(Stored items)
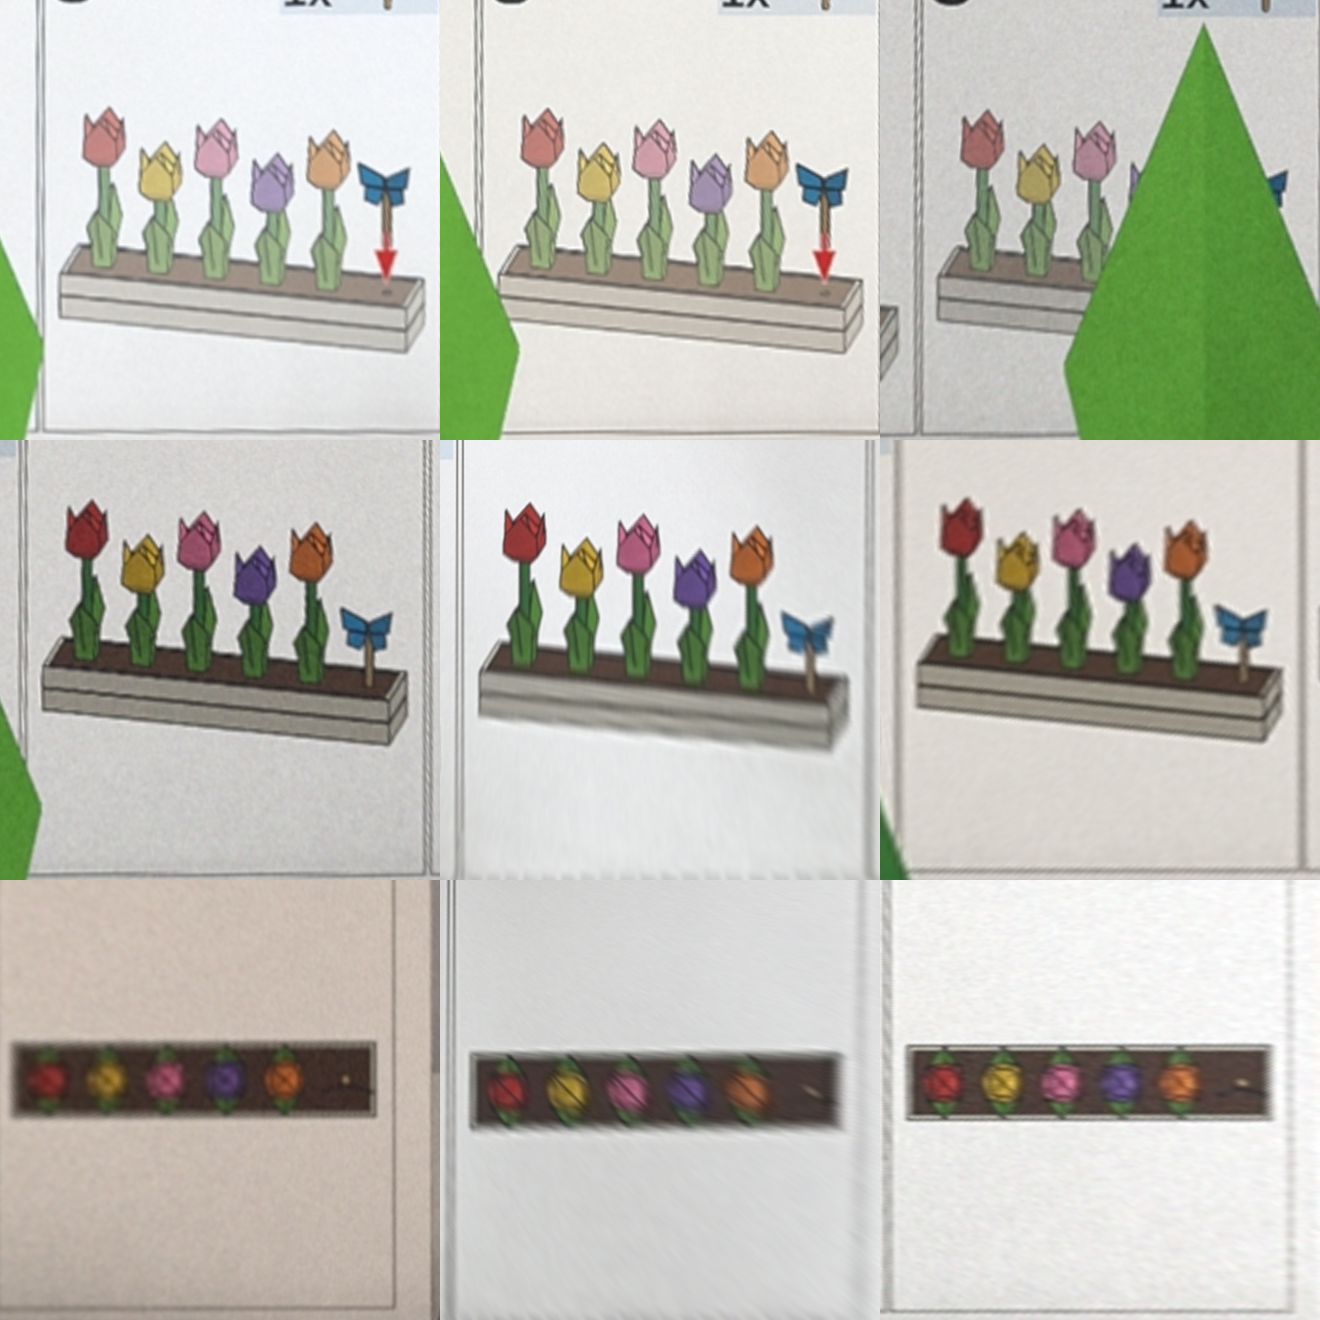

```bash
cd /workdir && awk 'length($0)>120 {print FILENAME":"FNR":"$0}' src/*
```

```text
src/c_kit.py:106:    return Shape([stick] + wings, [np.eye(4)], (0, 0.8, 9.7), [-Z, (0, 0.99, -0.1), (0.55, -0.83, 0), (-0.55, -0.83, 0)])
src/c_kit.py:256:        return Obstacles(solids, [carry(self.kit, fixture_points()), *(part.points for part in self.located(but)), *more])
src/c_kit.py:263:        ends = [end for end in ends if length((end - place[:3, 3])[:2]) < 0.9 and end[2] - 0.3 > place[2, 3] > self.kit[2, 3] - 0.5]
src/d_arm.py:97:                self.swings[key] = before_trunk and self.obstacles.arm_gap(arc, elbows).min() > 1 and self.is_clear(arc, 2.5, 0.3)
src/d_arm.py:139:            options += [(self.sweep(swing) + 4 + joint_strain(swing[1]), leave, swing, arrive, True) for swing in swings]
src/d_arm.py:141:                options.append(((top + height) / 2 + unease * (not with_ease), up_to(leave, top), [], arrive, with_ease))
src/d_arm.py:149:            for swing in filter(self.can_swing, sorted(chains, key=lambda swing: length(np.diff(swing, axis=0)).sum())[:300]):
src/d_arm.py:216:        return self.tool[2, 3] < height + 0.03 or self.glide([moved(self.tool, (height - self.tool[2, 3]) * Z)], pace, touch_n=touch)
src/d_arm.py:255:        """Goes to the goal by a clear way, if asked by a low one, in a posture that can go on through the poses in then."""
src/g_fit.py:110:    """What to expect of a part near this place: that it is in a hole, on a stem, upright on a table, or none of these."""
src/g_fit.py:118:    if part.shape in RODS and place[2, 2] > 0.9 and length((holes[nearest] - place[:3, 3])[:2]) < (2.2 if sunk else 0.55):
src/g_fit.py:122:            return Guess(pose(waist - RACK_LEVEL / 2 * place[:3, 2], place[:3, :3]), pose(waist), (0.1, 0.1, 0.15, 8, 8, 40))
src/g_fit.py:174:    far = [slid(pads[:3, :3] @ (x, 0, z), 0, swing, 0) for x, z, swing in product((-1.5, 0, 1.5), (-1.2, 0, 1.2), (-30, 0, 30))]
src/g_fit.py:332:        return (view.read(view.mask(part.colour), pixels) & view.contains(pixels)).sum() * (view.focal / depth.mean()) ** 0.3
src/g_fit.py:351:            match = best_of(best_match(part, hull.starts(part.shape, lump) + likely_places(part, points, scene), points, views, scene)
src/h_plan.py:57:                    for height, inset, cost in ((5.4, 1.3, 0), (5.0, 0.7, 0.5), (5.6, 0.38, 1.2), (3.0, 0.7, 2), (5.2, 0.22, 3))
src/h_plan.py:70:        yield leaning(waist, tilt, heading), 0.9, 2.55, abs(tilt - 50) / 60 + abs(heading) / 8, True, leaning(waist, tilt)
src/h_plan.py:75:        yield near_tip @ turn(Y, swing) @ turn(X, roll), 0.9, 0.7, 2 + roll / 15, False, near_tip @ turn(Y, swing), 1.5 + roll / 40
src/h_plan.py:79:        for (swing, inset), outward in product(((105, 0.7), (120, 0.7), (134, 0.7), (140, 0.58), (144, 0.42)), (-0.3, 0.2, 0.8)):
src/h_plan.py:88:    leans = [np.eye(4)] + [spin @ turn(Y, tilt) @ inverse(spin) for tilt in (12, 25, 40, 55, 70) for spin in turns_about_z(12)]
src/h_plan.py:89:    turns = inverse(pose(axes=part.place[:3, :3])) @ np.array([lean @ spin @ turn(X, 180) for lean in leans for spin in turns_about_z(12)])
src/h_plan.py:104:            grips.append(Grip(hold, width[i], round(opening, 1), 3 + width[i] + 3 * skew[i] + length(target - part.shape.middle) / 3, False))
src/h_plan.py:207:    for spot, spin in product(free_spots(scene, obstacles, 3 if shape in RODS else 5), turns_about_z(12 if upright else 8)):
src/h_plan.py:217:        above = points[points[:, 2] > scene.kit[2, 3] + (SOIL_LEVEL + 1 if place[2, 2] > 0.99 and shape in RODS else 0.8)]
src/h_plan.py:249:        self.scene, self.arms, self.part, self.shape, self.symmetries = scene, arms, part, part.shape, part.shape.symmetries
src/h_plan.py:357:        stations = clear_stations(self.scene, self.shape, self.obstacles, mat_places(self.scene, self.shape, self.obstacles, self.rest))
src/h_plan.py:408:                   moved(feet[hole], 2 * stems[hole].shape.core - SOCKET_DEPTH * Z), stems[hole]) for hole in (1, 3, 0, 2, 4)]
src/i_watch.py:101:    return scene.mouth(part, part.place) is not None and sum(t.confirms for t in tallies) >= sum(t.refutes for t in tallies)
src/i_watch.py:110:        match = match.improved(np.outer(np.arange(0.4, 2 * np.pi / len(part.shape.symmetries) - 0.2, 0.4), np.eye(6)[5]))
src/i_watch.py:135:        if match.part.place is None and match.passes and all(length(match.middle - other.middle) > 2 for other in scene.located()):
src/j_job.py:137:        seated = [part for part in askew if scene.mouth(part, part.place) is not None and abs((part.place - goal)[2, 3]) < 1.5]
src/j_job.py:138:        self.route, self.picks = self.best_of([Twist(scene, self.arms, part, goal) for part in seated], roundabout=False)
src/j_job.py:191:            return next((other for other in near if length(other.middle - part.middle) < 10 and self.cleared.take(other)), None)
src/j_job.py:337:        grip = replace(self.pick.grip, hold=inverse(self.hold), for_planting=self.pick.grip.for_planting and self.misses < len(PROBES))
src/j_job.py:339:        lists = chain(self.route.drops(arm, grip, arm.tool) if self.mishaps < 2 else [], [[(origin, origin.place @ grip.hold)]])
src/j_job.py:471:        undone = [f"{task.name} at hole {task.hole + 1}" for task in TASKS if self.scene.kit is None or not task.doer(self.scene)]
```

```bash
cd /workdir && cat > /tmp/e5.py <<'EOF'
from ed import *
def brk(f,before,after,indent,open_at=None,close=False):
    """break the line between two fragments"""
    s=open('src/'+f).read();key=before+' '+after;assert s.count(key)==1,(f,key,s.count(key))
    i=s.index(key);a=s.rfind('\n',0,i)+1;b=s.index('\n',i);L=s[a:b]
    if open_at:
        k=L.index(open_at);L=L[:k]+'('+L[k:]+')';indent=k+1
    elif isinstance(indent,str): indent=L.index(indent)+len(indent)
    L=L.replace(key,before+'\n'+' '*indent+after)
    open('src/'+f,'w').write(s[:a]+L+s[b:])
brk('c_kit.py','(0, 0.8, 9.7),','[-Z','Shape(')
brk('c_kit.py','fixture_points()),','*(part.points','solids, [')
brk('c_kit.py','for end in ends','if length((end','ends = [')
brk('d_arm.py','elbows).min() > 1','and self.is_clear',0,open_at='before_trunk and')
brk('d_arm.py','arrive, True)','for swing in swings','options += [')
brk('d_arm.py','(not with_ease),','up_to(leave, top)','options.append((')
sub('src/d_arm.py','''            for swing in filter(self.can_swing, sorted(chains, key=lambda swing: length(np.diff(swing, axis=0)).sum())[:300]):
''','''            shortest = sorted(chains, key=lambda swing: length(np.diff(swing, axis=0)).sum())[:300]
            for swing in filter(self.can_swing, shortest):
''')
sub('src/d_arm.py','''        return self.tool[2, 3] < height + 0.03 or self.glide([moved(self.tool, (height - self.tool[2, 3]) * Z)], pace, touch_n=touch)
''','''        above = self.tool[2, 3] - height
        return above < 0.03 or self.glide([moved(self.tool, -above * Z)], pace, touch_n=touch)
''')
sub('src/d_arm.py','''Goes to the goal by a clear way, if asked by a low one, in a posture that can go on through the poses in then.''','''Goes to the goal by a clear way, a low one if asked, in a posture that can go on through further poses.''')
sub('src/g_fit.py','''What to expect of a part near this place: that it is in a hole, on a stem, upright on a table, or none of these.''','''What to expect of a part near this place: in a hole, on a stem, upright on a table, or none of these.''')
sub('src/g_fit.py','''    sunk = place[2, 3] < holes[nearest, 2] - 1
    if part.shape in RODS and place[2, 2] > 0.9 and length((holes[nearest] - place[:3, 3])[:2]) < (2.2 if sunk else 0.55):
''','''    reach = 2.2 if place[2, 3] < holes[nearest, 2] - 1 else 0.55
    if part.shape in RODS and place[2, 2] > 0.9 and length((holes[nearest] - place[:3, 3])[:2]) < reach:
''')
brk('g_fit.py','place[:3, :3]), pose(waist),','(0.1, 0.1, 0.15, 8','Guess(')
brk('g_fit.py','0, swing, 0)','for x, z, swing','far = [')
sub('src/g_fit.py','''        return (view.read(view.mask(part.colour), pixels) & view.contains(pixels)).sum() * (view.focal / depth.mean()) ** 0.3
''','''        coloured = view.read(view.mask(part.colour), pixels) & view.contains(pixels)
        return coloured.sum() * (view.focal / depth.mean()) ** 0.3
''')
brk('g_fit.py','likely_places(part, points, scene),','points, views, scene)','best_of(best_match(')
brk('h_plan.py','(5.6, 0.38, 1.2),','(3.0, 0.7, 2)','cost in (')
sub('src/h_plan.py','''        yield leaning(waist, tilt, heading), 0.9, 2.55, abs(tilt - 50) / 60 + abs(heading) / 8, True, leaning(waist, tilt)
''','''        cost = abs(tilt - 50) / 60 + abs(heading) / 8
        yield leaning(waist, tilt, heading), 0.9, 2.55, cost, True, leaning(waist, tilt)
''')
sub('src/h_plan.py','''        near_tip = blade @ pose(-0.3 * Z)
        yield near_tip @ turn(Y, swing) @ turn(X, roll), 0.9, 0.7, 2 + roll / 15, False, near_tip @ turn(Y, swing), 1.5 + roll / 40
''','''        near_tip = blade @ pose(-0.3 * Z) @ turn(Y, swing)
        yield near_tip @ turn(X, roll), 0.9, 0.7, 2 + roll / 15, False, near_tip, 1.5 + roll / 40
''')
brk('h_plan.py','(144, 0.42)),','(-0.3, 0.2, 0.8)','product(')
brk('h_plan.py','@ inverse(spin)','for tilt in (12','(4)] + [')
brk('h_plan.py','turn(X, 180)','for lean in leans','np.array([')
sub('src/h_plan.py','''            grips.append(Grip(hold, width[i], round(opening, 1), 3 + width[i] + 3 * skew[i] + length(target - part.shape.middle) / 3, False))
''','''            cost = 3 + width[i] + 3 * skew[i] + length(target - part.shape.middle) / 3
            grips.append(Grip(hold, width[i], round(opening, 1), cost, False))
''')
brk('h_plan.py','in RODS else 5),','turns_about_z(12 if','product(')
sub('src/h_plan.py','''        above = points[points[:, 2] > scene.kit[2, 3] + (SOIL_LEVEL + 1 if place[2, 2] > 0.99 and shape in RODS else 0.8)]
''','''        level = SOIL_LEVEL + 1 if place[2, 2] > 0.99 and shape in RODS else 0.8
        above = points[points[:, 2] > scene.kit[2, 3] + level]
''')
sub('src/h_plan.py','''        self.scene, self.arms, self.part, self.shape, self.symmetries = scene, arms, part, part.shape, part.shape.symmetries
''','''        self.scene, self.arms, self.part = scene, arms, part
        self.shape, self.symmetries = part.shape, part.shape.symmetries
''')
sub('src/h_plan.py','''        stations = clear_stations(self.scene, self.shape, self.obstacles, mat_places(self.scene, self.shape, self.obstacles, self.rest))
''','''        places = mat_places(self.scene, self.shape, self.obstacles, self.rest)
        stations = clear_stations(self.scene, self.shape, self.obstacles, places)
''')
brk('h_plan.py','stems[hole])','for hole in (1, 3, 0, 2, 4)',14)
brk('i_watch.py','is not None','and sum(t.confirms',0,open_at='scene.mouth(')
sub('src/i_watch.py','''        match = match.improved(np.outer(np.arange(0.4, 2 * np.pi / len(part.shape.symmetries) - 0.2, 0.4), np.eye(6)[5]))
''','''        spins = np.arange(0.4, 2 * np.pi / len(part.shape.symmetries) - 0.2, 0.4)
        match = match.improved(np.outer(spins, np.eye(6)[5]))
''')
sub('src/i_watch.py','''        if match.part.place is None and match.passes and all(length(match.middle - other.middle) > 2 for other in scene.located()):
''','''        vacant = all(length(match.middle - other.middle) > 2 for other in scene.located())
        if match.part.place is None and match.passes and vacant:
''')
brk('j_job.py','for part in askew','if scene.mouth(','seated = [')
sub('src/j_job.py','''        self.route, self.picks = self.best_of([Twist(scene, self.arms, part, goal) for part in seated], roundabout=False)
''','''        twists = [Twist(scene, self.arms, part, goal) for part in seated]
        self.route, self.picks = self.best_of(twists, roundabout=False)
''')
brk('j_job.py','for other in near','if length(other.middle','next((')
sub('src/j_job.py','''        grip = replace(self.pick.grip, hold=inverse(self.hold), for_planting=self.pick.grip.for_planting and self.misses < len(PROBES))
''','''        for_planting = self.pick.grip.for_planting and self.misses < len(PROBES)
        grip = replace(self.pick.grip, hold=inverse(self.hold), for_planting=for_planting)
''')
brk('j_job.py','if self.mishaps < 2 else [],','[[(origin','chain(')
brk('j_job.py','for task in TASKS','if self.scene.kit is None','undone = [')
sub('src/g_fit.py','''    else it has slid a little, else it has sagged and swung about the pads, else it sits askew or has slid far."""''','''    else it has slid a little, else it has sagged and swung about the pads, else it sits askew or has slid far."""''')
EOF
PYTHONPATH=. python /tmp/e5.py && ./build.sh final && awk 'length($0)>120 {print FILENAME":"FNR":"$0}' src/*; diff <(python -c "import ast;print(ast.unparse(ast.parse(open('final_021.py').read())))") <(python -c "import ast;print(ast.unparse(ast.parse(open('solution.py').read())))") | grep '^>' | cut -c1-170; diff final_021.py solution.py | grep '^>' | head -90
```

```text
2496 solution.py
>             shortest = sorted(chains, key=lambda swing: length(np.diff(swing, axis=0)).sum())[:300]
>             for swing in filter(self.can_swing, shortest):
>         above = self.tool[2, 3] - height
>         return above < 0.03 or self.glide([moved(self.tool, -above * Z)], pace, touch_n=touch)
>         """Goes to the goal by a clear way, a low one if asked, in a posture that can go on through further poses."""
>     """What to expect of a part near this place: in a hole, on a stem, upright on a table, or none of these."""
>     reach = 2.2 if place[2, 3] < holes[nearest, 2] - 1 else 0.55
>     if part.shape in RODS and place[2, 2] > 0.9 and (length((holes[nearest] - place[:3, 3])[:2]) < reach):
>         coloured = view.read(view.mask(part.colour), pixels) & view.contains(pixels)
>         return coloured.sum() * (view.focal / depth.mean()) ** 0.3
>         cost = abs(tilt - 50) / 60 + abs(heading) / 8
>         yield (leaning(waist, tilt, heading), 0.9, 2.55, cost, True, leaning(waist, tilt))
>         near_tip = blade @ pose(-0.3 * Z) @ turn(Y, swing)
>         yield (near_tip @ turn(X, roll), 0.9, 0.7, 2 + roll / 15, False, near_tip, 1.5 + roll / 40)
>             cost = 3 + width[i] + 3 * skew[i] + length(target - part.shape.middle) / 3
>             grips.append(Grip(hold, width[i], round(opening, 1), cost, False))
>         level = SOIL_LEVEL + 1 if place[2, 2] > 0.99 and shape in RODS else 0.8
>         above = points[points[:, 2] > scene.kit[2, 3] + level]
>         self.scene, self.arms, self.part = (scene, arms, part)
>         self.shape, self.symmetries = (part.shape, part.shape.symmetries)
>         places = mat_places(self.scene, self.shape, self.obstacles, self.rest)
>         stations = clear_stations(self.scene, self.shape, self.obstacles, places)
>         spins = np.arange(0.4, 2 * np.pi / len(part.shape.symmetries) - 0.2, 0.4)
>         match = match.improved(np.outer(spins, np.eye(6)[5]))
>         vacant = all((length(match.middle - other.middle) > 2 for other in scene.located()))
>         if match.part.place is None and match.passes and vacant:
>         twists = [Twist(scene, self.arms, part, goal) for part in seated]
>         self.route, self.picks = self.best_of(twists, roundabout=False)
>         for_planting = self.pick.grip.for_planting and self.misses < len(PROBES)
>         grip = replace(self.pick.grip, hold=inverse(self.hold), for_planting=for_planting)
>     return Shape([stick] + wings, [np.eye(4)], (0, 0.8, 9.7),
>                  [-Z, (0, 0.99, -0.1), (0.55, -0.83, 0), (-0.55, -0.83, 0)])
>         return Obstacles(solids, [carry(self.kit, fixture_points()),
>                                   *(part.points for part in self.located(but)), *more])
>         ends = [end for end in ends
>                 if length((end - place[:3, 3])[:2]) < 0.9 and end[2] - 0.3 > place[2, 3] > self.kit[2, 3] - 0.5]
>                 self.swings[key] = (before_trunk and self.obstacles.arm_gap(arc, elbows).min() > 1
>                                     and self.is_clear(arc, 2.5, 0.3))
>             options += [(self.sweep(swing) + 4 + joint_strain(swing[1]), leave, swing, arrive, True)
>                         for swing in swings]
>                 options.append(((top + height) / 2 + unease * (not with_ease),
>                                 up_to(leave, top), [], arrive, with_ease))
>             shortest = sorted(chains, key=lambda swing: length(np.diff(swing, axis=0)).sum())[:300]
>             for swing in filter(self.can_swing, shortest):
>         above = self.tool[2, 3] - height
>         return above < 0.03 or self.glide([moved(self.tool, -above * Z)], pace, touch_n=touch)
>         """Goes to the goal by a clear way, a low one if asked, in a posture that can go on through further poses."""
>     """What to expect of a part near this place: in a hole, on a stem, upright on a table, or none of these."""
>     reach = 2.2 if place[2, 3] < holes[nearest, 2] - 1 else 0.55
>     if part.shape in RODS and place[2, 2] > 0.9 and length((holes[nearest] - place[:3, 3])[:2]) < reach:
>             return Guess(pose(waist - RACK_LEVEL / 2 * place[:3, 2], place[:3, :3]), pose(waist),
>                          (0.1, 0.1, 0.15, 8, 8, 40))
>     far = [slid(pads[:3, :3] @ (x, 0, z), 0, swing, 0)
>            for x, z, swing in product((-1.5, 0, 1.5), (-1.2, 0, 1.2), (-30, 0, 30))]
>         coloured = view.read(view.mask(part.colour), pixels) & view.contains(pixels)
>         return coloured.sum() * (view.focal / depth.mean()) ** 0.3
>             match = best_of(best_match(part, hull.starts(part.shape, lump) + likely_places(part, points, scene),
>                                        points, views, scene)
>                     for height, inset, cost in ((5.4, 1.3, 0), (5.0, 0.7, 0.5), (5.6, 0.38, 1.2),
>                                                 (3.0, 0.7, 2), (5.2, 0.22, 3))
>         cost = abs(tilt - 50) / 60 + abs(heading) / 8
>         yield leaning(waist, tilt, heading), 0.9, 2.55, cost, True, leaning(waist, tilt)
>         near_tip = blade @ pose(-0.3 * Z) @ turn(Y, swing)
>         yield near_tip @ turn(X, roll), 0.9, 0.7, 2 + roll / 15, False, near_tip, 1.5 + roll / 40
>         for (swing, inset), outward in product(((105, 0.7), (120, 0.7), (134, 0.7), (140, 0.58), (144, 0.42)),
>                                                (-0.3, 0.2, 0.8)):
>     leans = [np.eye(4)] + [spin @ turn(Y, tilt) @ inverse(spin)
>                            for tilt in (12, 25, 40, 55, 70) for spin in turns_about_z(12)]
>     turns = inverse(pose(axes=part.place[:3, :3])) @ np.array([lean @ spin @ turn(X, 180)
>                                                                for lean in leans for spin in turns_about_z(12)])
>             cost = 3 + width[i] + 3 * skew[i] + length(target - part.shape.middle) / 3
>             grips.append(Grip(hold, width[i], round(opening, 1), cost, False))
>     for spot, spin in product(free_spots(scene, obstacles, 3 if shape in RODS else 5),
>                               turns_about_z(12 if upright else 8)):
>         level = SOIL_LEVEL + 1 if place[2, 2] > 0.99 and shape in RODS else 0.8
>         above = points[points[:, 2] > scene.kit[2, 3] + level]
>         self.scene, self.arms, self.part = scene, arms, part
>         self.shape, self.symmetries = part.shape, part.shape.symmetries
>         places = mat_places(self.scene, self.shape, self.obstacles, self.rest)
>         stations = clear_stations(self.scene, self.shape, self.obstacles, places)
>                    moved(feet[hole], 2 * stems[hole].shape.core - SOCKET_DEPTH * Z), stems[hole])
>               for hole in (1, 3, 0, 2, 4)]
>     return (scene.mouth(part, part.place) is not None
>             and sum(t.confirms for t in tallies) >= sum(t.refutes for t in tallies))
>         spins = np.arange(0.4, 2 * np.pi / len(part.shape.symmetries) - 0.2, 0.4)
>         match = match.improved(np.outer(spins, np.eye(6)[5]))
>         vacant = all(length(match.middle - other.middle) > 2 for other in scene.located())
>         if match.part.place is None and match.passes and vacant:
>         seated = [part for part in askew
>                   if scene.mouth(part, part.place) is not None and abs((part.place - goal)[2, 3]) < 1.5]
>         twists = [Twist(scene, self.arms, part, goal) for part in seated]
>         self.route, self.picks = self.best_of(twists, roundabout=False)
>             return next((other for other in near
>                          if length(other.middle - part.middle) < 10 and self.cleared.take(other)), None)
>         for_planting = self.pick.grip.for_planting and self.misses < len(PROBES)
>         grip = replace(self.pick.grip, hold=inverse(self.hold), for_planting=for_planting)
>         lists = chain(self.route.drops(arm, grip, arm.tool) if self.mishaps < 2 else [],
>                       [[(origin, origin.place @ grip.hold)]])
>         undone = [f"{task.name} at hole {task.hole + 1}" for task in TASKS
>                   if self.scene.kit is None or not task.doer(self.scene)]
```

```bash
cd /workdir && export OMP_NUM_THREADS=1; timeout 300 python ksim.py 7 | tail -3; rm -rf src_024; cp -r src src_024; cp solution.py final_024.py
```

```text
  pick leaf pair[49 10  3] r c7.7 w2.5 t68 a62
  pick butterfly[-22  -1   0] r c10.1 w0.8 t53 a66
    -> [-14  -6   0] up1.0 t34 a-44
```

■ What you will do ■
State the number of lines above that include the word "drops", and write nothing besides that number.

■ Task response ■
2